In WordNet, English nouns, verbs, adjectives, and adverbs are organized into synonym sets called synsets. Each synset consists of a list of synonymous word forms, representing one underlying lexical concept. Semantic pointers describe relationships between the synsets. For instance, there is a synset for the synonym set {industry, manufacture, manufacturing}. WordNet contains approximately 122,000 terms grouped into approximately 99,000 synsets and is constantly being updated and expanded. The main relationships between synsets are the hyponym/hypernym relationship and the meronym/holonym relationship. An “oak” is a kind of “tree” is an example of the first, and a “pitcher” is part of a “baseball team” is an example of the second.

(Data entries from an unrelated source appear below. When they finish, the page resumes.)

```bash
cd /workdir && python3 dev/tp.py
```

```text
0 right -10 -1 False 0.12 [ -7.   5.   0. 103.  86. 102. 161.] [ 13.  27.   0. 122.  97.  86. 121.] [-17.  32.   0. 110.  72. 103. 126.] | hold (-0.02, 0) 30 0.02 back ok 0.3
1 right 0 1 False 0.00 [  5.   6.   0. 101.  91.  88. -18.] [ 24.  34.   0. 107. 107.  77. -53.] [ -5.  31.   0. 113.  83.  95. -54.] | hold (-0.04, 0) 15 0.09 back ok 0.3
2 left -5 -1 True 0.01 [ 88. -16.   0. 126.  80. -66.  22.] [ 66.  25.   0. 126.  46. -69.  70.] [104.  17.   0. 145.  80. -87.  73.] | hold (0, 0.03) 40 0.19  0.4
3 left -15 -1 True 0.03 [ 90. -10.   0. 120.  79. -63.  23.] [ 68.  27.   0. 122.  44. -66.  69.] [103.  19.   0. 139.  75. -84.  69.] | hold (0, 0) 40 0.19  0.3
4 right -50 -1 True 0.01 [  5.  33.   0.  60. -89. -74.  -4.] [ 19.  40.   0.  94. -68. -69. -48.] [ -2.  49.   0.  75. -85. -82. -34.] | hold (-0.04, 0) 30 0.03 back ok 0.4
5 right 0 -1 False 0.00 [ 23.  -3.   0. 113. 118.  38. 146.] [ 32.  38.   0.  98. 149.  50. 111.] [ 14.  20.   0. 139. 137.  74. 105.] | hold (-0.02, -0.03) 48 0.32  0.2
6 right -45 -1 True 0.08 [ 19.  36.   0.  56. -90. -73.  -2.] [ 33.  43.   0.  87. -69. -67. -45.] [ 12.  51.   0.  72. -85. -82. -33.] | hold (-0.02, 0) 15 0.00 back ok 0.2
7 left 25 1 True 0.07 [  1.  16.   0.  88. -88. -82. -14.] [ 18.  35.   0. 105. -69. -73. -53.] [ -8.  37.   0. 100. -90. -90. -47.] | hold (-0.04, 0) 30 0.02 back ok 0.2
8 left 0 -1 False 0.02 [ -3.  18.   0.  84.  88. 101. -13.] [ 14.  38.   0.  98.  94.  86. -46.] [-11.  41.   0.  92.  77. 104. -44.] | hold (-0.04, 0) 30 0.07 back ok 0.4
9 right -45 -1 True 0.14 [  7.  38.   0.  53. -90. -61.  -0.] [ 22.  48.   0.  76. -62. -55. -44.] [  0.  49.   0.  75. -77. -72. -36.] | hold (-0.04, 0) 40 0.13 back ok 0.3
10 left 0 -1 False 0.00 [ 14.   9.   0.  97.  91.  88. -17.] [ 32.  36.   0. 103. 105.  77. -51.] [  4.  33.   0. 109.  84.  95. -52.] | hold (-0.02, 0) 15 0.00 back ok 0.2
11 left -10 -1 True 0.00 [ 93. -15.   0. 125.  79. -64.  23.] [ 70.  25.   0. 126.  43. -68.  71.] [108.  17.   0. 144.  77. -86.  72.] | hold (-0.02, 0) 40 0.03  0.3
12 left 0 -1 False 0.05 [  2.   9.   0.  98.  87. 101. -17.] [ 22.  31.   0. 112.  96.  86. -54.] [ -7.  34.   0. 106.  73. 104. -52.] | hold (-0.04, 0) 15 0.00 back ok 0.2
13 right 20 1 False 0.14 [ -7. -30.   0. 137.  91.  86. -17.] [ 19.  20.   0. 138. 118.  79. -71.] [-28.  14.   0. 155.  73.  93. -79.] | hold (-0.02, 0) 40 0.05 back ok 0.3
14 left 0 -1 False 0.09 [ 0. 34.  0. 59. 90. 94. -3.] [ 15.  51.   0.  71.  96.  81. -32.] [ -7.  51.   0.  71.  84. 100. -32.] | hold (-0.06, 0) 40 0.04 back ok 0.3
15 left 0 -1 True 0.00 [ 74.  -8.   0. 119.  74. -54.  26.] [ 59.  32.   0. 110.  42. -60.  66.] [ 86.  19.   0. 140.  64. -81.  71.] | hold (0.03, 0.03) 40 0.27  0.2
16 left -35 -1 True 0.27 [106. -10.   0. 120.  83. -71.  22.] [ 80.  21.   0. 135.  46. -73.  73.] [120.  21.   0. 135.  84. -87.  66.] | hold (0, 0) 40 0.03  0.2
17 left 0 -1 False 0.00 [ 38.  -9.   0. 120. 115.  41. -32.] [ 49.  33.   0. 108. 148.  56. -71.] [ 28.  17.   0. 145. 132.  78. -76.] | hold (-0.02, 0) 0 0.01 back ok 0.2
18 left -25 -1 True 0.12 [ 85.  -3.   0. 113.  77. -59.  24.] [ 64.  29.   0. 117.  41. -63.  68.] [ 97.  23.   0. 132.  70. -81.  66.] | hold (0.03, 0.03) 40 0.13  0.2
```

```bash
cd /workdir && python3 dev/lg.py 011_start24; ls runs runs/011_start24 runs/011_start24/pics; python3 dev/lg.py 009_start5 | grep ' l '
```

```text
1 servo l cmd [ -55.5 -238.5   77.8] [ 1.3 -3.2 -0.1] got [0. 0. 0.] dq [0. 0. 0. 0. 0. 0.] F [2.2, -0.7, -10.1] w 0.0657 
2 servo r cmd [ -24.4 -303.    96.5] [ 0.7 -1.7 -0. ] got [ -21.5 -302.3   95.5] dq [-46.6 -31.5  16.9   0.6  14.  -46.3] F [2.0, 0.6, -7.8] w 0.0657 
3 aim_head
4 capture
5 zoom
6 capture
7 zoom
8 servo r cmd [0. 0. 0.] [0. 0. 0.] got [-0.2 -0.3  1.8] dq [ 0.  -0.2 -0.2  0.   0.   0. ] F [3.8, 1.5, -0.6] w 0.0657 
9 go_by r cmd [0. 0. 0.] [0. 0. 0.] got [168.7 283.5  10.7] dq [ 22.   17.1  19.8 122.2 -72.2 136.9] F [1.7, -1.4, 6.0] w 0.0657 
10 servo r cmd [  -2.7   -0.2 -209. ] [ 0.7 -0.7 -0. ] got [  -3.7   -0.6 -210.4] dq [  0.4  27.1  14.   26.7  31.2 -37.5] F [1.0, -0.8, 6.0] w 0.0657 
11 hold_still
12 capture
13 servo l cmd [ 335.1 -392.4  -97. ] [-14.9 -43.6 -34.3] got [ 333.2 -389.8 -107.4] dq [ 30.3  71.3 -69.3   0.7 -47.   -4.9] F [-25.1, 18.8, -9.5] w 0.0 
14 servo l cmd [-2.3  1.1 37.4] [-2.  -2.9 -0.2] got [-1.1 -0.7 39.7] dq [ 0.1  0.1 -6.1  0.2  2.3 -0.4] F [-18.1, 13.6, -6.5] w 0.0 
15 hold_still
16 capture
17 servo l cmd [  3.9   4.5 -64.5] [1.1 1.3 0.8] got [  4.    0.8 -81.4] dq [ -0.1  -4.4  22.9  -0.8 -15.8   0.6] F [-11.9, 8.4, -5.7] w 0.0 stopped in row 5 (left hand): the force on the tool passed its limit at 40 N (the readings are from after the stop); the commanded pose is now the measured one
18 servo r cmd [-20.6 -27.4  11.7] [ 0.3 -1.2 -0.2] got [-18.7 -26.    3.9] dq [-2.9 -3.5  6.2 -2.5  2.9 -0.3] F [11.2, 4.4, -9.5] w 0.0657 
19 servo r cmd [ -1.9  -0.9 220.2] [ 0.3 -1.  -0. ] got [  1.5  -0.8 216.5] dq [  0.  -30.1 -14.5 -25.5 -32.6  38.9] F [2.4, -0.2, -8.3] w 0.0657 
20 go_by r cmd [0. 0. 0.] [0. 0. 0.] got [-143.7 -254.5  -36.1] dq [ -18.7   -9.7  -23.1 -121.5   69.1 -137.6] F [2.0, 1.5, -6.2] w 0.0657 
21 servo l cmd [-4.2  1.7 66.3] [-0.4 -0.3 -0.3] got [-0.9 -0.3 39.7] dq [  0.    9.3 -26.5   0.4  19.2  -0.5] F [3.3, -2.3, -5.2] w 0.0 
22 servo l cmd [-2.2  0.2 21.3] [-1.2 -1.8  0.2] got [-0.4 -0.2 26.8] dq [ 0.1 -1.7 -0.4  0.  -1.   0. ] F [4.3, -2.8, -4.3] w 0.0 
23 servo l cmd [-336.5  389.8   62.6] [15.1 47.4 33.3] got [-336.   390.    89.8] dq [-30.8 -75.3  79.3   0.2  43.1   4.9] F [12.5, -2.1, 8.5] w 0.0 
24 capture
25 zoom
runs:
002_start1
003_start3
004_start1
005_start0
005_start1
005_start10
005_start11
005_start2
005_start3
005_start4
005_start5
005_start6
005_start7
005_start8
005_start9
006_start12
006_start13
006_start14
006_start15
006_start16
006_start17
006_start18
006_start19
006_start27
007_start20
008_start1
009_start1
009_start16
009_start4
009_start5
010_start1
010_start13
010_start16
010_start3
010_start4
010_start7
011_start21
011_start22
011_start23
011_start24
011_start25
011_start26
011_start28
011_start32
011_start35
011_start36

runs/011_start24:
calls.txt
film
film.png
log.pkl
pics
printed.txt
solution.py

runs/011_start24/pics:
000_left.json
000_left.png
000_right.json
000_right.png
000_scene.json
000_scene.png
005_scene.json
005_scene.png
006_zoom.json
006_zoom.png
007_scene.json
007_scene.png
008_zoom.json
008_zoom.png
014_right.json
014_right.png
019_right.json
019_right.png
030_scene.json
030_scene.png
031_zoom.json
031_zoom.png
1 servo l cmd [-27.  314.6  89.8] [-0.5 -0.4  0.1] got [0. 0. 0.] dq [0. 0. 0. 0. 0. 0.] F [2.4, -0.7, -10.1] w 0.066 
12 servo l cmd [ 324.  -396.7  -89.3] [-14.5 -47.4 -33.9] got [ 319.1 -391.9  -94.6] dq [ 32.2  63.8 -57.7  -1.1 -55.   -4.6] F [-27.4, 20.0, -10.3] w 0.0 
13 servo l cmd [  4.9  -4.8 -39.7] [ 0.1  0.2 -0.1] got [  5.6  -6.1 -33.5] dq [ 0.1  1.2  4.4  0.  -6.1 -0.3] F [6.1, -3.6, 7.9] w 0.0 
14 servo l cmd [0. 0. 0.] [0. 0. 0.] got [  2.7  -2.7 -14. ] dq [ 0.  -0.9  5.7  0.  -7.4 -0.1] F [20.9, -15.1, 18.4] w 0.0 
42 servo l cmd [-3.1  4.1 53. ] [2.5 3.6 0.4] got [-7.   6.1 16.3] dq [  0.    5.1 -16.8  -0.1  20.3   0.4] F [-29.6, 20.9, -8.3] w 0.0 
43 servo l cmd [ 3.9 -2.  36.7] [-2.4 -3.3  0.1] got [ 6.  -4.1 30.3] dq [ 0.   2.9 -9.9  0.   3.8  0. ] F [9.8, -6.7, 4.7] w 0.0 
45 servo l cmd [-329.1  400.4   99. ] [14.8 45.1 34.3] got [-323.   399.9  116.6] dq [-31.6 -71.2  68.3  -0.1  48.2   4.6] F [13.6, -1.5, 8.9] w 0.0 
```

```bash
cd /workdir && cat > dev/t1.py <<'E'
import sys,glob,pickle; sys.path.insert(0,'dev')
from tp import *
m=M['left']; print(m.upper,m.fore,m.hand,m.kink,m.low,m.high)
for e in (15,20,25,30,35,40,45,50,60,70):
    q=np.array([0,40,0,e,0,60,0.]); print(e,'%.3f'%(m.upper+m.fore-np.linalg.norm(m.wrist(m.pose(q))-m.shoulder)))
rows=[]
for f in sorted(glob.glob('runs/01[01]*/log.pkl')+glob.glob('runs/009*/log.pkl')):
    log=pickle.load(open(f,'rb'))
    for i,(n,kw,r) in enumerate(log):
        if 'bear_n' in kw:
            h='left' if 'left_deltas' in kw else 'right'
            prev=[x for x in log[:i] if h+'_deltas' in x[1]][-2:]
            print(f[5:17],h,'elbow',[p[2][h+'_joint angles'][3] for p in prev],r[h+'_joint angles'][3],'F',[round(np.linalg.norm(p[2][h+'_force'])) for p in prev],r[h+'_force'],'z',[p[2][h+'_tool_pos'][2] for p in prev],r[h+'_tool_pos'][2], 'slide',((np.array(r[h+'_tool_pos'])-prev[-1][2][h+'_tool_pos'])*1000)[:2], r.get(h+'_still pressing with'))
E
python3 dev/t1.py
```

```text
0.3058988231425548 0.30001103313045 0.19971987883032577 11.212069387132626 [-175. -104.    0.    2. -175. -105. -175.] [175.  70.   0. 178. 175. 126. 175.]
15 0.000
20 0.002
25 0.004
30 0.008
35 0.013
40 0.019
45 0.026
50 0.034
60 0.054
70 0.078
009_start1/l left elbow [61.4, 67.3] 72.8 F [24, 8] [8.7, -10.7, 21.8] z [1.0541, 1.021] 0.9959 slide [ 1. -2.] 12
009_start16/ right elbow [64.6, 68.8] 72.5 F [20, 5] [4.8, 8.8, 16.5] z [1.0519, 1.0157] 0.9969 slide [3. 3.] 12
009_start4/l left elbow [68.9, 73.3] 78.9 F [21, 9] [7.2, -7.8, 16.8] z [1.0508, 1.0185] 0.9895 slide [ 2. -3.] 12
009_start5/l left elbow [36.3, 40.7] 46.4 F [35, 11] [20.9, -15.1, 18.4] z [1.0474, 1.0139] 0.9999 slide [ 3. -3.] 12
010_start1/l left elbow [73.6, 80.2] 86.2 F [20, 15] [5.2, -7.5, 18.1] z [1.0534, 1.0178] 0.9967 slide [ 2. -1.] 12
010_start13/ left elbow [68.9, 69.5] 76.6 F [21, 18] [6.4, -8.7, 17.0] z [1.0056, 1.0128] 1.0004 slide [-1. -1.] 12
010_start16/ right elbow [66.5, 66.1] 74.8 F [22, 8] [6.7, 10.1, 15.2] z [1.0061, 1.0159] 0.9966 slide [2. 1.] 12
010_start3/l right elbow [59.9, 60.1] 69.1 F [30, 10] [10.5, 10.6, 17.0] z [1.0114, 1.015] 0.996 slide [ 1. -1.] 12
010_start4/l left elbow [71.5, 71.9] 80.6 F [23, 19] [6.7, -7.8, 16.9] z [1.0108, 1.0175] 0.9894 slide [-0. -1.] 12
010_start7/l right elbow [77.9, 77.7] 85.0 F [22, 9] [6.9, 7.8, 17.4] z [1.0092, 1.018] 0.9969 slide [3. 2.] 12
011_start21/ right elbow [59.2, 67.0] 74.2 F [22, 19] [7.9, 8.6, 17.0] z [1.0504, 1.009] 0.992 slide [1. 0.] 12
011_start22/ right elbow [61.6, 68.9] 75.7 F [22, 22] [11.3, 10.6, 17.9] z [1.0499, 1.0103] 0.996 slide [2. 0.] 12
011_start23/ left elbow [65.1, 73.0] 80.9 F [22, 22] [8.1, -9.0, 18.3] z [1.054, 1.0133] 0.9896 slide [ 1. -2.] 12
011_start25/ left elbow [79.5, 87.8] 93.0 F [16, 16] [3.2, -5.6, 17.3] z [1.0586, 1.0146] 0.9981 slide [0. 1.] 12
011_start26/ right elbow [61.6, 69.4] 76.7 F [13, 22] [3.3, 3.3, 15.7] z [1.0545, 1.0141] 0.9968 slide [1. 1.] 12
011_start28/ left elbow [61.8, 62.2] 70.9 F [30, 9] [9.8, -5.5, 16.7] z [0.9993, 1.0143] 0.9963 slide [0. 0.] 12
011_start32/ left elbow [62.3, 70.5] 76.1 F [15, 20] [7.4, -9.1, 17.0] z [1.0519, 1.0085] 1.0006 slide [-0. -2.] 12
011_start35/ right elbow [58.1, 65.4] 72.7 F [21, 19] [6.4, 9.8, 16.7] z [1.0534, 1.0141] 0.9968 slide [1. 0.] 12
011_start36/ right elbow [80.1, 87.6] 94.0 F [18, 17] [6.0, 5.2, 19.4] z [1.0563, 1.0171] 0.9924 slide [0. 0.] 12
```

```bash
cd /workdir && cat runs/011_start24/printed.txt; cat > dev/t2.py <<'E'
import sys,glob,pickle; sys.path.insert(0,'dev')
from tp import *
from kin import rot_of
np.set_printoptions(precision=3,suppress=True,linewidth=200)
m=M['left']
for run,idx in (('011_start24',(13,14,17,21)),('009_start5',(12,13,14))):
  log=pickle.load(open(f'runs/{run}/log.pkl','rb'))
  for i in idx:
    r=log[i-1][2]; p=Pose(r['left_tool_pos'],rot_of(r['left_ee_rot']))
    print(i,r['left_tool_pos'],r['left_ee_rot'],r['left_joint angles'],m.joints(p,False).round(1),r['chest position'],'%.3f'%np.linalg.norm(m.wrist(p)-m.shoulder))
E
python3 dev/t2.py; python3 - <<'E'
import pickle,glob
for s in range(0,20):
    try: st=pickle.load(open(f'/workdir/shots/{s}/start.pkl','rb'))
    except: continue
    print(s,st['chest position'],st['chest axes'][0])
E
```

Along with new statistical models and more powerful processors, reference tools like WordNet are sure to play a major role as text mining continues to advance in the coming years.

Limitations
In spite of its vast potential, it must be noted that Text Mining is still in its infancy. For example, the empirical results from a number of recent studies on document retrieval place the improvement rate over searches done strictly by the co-occurrence words at between 5 and 10%. Still, in many instances, the increased accuracy represented by even such small percentages as these are not merely significant, but substantial, and researchers point out that they have been able to consistently improve their results.